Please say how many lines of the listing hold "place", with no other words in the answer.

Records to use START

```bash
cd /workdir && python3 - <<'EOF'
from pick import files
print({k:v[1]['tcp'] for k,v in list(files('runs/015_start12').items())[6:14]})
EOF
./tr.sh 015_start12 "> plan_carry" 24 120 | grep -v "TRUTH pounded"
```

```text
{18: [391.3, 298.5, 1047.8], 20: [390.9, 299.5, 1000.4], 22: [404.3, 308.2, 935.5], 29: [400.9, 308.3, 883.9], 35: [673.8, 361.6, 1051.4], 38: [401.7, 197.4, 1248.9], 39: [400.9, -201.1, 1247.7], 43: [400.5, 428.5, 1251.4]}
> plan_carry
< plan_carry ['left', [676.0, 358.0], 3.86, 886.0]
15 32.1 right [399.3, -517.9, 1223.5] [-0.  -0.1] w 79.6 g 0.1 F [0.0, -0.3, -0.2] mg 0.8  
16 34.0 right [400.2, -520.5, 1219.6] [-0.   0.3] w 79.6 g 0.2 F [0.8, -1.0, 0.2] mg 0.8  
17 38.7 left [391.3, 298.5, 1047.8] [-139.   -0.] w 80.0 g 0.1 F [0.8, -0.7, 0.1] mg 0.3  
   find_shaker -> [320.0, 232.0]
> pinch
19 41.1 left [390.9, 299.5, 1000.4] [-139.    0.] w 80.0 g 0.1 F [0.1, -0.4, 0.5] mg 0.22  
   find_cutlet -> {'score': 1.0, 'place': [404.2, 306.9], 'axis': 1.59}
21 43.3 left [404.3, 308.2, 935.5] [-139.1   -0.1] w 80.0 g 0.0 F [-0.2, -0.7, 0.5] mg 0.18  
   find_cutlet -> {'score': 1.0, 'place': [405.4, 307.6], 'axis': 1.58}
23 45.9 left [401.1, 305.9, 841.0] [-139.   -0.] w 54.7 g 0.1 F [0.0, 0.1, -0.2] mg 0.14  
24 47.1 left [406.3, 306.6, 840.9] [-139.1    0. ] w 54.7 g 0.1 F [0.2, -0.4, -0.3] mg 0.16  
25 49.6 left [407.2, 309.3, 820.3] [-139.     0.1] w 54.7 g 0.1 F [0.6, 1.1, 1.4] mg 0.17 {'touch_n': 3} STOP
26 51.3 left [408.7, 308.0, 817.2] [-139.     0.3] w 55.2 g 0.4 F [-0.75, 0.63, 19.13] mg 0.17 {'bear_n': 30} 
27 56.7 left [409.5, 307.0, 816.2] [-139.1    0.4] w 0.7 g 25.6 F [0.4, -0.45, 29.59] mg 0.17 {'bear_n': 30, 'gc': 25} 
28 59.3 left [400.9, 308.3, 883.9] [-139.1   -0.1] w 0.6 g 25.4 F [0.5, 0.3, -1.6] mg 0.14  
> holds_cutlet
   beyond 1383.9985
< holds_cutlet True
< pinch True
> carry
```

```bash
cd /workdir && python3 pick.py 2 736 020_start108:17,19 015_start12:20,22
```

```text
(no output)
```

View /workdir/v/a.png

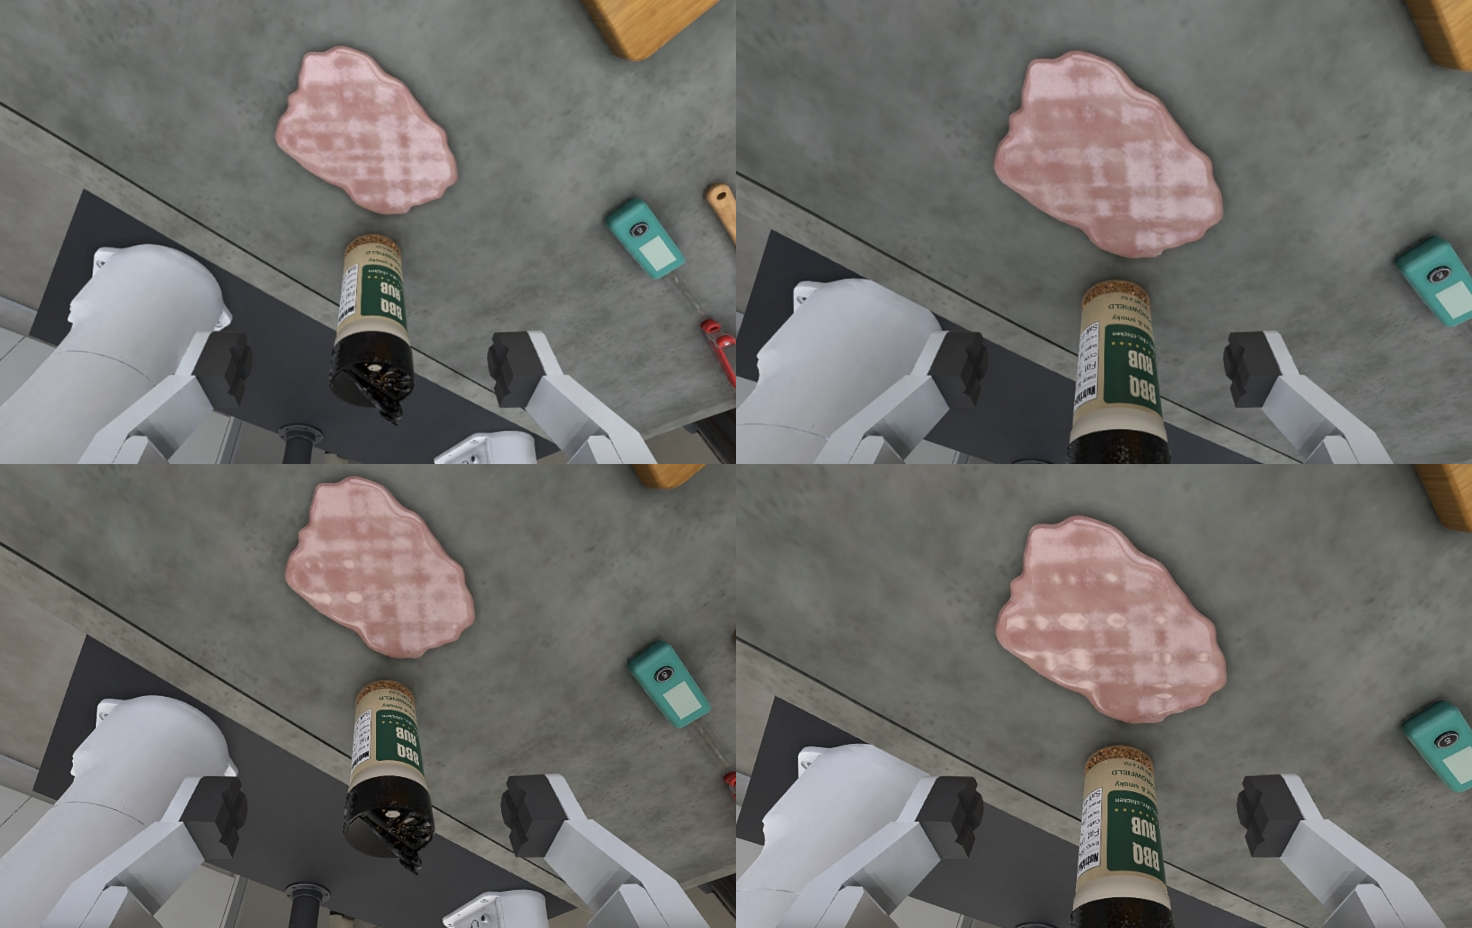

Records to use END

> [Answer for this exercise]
2